[Gabon] Festivités du 17 et 30 août : Christian Mermance N’nang Nsome exhorte le gouvernement à replacer la culture au cœur des célébrations

Le 27 juillet 2026, dans une déclaration de presse de Christian Mermance N’nang Nsome, le président fondateur du Mouvement pour la Grandeur du Gabon (MGG) a formulé plusieurs propositions. Il souhaite mettre davantage en lumière la culture du pays. Il refuse que les célébrations d’août se limitent à de simples symboles annuels.

Le fondateur du MGG pose un principe fort : l’identité nationale fonde le patriotisme. Sans elle, aucune indépendance véritable, aucune démocratie solide et aucun développement durable ne peuvent exister. Ancien prisonnier politique, Christian Mermance N’nang Nsome dresse un constat sévère. Selon lui, le mal touche en profondeur la société gabonaise : de nombreux Gabonais n’aimeraient plus leur propre pays.

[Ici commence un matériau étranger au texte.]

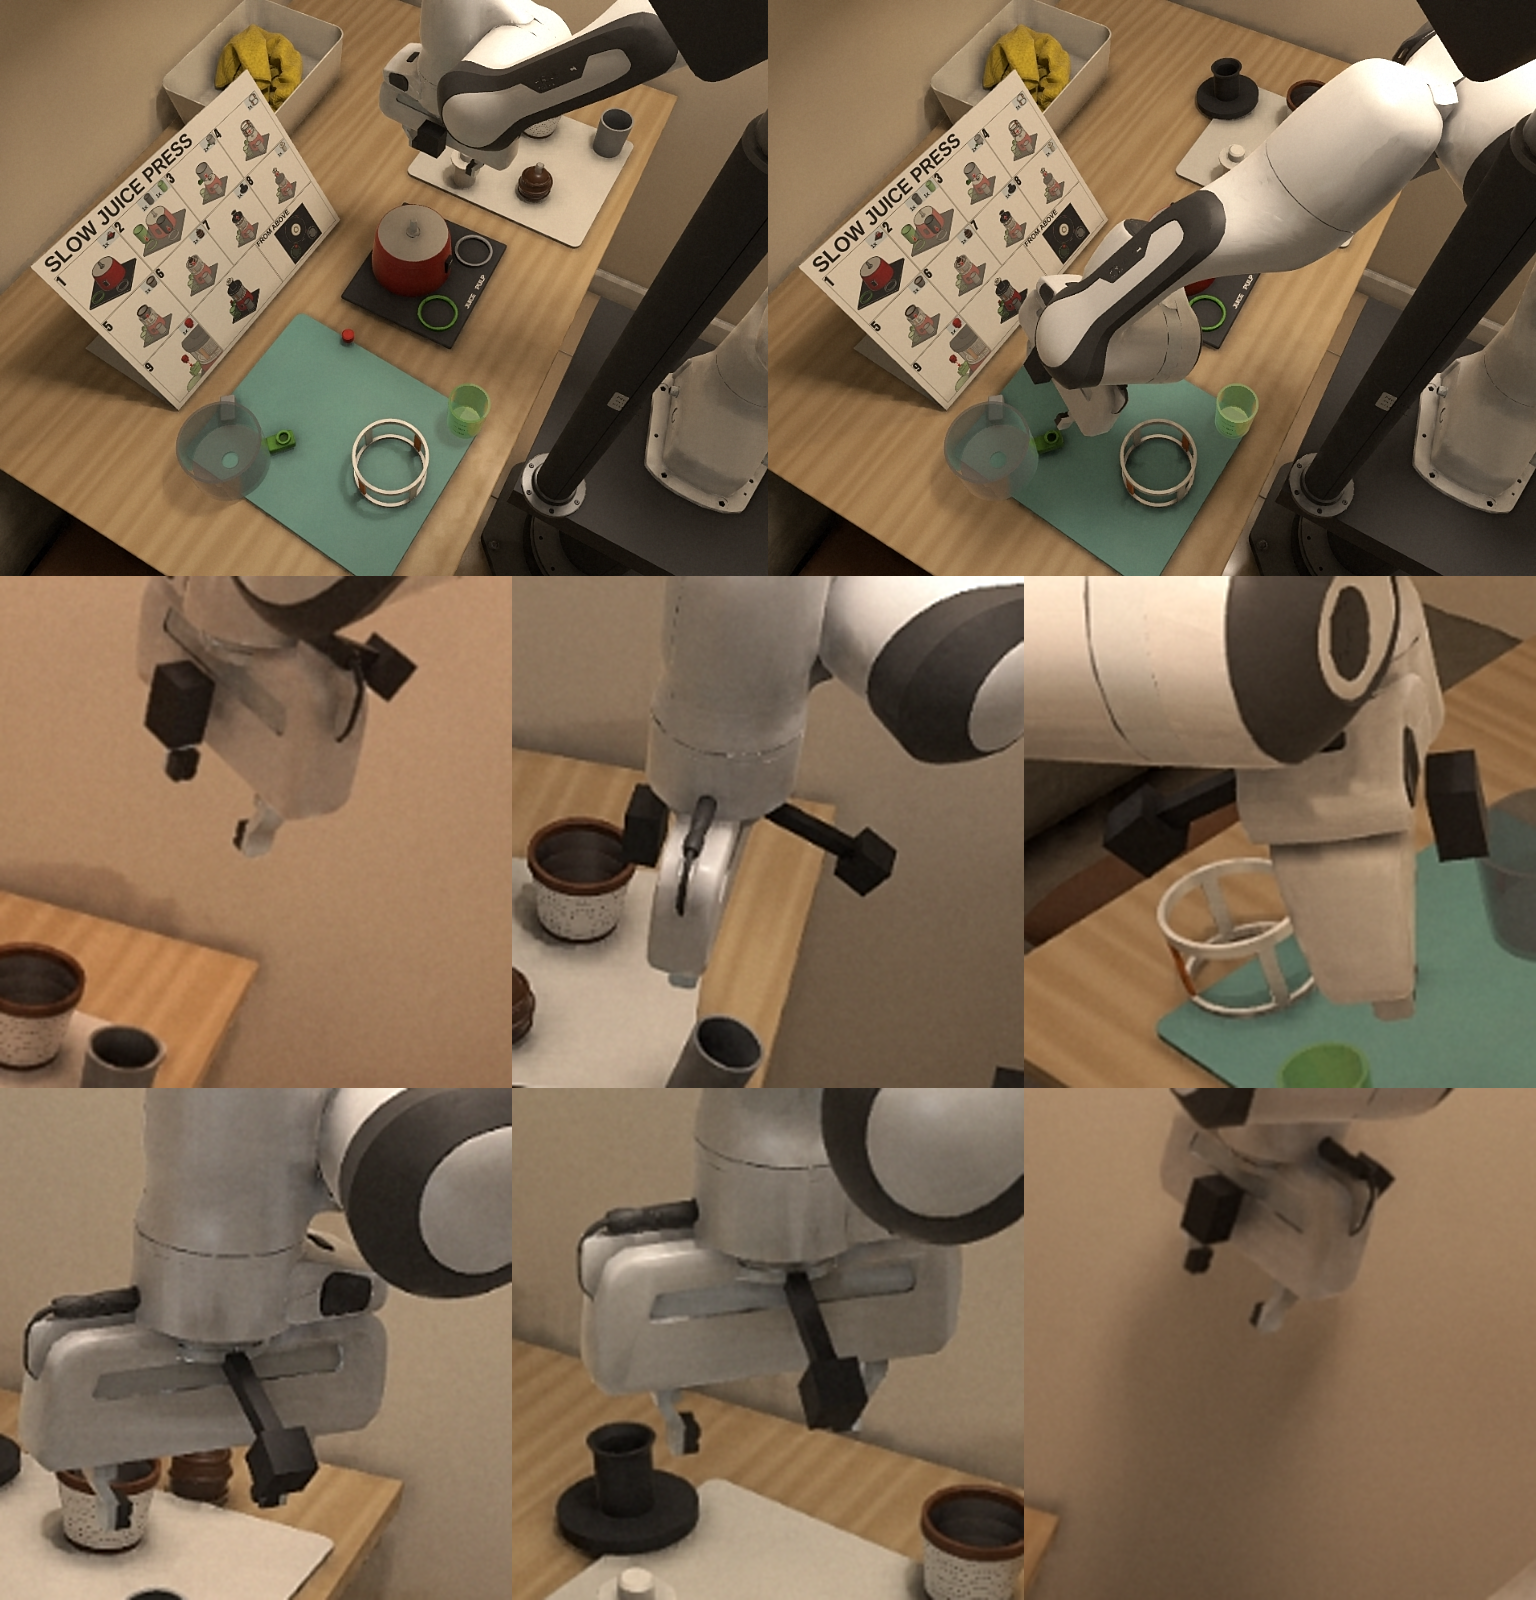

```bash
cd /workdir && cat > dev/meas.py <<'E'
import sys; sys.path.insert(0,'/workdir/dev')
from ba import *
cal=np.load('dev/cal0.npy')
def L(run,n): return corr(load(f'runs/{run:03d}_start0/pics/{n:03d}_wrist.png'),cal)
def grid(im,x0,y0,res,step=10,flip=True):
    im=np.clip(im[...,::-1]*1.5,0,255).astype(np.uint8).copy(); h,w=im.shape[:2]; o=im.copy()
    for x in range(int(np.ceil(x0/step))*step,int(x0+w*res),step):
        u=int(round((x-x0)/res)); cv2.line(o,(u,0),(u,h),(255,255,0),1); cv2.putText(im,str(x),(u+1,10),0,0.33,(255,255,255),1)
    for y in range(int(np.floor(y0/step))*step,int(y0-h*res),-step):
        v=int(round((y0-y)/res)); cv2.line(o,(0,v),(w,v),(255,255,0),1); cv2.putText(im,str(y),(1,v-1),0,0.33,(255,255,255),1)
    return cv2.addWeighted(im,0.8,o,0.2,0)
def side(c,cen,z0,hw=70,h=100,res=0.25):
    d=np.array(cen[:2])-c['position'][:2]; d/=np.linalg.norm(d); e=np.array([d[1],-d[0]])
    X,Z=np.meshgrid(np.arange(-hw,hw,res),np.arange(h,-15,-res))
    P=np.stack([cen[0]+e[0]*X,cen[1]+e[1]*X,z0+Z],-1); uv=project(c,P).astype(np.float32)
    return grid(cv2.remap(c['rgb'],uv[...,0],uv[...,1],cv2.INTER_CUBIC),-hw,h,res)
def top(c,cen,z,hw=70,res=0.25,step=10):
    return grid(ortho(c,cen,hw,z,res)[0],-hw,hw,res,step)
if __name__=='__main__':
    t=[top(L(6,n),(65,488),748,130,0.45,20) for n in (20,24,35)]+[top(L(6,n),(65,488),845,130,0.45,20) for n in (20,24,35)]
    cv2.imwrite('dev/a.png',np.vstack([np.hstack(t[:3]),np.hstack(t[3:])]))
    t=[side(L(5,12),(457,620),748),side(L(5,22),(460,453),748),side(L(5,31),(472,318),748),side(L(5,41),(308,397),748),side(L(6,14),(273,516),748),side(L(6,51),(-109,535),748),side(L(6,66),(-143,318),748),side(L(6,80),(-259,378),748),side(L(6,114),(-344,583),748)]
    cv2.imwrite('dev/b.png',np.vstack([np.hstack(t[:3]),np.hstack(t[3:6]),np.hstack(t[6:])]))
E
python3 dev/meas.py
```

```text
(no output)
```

Trois dates, un même appel à l’action

Le MGG est un parti nationaliste membre de la mouvance présidentielle. À l’approche des festivités d’août 2026, il exhorte le gouvernement à hisser trois rendez-vous au-dessus du simple folklore : le 9 août, Journée nationale du Drapeau ;le 17 août, Fête de l’indépendance et le 30 août, Journée nationale de la Libération.

Le mouvement réclame des mesures fortes. Elles doivent ancrer le patriotisme dans l’opinion publique, parachever l’indépendance totale du pays et affranchir pleinement sa démocratie et son développement.

Sept propositions concrètes pour le Gabon

Ancien candidat à la mairie du 3ᵉ arrondissement, Christian Mermance N’nang Nsome soumet sept idées majeures au gouvernement à savoir: Instaurer une langue nationale, choisie parmi le fang, le punu ou le nzébi, et parlée par tous les Gabonais. Ensuite, voter une loi sur la politique culturelle nationale, consacrant 5 % du budget national à la culture et aux arts.

Il propose de mettre en place une préférence nationale, via un quota de 90 % pour la consommation et la diffusion de la culture gabonaise : musique, danse, tenue vestimentaire, gastronomie.Réviser ou rompre les accords de coopération jugés hostiles au développement du pays. Autre point, nationaliser ou « gaboniser » les entreprises des secteurs stratégiques. La refondation en profondeur le système éducatif et de formation gabonais n’est pas mise de côté . Enfin, libérer les prisonniers détenus abusivement ou victimes d’erreurs judiciaires.